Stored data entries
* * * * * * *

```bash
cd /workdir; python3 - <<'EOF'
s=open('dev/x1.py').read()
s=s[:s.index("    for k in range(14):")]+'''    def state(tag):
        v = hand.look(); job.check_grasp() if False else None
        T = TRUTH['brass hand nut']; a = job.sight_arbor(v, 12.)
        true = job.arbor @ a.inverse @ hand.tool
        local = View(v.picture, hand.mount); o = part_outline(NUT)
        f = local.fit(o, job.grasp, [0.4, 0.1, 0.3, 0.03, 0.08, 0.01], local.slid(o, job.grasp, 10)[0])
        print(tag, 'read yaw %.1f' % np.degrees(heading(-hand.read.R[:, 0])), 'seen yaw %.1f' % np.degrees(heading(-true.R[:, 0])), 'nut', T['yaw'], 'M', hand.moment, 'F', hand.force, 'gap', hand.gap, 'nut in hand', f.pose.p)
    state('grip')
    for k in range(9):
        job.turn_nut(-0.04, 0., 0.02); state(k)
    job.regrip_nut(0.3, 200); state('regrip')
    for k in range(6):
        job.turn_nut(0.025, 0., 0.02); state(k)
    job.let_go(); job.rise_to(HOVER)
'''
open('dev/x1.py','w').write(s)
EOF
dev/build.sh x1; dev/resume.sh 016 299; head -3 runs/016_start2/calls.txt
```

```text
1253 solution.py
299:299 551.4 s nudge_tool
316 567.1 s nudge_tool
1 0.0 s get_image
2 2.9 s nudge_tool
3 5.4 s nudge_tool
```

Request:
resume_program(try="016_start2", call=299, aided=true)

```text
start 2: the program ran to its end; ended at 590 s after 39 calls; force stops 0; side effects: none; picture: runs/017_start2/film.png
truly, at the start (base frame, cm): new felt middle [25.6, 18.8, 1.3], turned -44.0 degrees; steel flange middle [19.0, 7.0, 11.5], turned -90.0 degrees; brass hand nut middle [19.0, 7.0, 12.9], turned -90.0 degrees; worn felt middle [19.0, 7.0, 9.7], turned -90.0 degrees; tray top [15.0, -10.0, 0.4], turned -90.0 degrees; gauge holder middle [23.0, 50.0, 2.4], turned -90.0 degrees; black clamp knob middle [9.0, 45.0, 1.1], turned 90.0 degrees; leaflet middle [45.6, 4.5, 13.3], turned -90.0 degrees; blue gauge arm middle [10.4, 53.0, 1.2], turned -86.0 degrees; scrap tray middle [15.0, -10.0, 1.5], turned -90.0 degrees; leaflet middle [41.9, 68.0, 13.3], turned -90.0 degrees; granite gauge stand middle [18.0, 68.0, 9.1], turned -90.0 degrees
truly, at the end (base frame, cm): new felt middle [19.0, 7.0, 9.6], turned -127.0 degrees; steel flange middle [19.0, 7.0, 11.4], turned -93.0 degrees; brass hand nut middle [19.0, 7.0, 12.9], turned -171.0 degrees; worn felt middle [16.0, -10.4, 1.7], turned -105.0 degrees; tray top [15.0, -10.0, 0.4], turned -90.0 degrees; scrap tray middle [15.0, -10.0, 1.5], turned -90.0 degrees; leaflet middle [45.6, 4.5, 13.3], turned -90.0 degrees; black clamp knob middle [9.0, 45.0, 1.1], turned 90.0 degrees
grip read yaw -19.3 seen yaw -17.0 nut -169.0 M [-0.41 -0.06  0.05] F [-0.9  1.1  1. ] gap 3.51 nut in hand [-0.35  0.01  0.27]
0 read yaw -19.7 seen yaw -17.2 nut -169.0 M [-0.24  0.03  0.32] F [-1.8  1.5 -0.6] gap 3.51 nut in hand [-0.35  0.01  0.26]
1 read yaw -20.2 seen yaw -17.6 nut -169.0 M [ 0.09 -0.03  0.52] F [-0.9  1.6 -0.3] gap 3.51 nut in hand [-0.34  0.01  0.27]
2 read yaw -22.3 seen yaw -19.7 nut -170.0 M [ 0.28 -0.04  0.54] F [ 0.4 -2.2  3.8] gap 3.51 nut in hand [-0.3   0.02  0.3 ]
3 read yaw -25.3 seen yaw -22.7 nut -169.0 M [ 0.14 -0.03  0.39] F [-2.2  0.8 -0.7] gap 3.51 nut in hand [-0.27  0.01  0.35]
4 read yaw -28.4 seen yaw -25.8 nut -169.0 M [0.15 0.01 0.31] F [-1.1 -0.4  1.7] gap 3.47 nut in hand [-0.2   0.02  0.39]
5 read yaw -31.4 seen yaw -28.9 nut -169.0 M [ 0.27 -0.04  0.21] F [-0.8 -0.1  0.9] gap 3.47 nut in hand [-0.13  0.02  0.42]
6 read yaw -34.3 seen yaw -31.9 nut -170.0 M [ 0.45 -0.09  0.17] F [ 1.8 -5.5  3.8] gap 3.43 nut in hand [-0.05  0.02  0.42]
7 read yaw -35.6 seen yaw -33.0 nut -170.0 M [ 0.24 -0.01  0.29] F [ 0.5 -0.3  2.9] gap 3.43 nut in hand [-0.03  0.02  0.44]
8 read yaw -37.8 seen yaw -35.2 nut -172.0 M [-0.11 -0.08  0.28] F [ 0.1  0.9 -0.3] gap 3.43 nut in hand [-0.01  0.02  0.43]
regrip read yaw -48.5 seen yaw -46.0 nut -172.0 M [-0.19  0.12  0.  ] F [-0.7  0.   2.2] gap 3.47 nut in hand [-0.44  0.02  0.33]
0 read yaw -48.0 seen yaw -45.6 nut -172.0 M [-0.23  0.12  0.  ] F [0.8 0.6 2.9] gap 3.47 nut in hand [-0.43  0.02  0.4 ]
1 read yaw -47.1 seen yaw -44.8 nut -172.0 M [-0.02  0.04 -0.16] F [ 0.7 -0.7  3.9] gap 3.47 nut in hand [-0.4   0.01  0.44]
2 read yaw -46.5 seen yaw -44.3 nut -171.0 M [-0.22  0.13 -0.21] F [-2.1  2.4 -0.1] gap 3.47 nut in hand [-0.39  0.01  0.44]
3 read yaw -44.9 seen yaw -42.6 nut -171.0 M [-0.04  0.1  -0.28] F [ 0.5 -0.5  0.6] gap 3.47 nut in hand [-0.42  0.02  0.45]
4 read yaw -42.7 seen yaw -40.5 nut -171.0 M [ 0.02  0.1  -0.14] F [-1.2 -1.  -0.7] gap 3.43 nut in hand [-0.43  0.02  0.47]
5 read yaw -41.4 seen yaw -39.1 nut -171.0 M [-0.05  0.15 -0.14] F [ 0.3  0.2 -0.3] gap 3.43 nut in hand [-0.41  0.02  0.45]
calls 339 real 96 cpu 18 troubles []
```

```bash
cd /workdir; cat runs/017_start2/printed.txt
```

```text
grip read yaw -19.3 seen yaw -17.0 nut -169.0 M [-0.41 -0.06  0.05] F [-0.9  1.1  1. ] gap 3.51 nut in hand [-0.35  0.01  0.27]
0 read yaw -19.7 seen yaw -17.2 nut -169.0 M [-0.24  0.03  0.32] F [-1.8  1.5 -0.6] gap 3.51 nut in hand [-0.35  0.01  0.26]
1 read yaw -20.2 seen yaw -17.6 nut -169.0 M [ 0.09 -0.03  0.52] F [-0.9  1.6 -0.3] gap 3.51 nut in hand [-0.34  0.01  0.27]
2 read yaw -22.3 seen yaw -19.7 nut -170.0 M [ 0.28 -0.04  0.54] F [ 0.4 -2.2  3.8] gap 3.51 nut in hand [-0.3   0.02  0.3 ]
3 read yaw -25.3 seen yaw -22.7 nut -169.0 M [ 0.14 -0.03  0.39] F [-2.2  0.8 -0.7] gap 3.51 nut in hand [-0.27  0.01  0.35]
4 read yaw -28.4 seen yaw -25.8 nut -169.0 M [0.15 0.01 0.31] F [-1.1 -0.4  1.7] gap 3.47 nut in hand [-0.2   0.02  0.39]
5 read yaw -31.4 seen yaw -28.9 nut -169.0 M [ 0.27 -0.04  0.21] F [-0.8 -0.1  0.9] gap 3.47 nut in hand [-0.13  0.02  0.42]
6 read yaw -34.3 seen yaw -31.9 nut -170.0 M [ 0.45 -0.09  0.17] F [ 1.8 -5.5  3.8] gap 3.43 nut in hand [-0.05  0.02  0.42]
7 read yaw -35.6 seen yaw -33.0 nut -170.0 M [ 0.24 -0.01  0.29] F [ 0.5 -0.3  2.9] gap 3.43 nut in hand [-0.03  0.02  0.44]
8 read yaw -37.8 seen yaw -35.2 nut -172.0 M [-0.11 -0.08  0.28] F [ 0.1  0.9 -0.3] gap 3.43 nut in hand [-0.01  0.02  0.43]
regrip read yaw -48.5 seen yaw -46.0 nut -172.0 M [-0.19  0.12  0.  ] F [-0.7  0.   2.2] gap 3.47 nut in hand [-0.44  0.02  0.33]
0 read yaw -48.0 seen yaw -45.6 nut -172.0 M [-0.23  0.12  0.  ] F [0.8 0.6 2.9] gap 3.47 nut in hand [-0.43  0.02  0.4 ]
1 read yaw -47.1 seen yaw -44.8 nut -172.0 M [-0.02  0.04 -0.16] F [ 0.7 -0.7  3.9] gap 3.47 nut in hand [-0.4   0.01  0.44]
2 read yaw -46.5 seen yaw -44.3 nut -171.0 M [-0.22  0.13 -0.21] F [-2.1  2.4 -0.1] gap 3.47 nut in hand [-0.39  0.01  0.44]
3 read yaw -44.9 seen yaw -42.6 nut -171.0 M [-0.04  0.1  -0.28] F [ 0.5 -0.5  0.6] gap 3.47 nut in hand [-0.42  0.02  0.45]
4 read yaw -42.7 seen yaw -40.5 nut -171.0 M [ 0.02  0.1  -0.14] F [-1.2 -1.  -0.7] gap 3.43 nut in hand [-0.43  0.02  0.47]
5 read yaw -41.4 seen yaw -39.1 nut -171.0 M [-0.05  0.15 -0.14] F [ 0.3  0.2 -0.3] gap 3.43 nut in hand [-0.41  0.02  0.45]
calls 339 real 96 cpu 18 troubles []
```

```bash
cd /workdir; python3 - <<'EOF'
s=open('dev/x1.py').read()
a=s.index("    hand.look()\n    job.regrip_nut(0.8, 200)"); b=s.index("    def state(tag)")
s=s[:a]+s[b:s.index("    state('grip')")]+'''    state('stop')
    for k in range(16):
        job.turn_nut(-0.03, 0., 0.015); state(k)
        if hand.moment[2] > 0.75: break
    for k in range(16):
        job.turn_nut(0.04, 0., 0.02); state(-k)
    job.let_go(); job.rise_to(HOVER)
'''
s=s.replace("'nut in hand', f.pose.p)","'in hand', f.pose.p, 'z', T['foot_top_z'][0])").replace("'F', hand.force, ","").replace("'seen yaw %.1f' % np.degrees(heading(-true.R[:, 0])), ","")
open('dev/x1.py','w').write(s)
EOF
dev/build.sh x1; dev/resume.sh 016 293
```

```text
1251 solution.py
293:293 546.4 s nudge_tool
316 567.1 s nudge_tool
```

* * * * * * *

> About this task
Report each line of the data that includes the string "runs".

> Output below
dev/build.sh x1; dev/resume.sh 016 299; head -3 runs/016_start2/calls.txt
start 2: the program ran to its end; ended at 590 s after 39 calls; force stops 0; side effects: none; picture: runs/017_start2/film.png
cd /workdir; cat runs/017_start2/printed.txt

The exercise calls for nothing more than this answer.